It was called an accident. We were in Grade 5 and sometimes saw each other on our way to school. I can’t remember what he looked like or how we were together: was he the one who kept making jokes about Dick
that made us all giggle? Or was he the shy one who chewed his pencils? Did we play tag? Did I have a thing about his owl project? I remember walking home from school with him, and he was carrying his flute. His name that I kept with me for so long is gone now, but when I think of him I am filled with the same confusion and grief I felt then, when I’d heard why he hadn’t been at school for a while.
It was an accident the chair broke under him, they said. He and his brother had set up a homemade noose in the rafter of the garage as part of a game of war. He was playing alone when the chair broke.

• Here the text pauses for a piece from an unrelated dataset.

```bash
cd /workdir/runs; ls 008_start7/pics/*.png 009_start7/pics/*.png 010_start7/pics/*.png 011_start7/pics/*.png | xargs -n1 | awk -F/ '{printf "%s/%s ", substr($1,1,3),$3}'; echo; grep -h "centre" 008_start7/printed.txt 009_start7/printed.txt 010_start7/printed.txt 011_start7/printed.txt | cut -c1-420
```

Why would he play a game of war, alone? I ask the house whenever I walk by it, which has not been often these four decades. But the façade gives nothing away. I peer in behind the house, at the end of the drive to the garage, to see if something remains. But if anything is there, it is animated by a silence that resists answer. There, in that garage, something happened.
This boy took his last thoughts with him, and that has disturbed me ever since. Why didn’t he leave a note explaining why he did it? Without a message, there is no way to know definitively what happened. The fact is, mental health workers explain, more often than would be expected, that people who commit suicide do not leave a message to explain themselves. Maybe they can’t explain this thing they feel; maybe they fear that giving it words would make it more dangerous; or maybe their action is carried out, unconsciously. It could take decades to understand suicide’s inexplicable message: even if there are words left behind, more questions pile up, and so any answer isn’t enough, which is why we can’t move on. The impassability of suicide.
HERKIE’S CHAIR
Slicing the air with the razor to show how thin. She told me, in confidence, that she’d bought a pack of them on a whim. That was the tension: experimenting with danger. She showed me what she had and I asked her for them. No,
she said. Call me before you use them, then. Okay, she said. The pact was made. I did not wait. I walked out of the room, worried, but sure of myself. That I’d be there and would save her.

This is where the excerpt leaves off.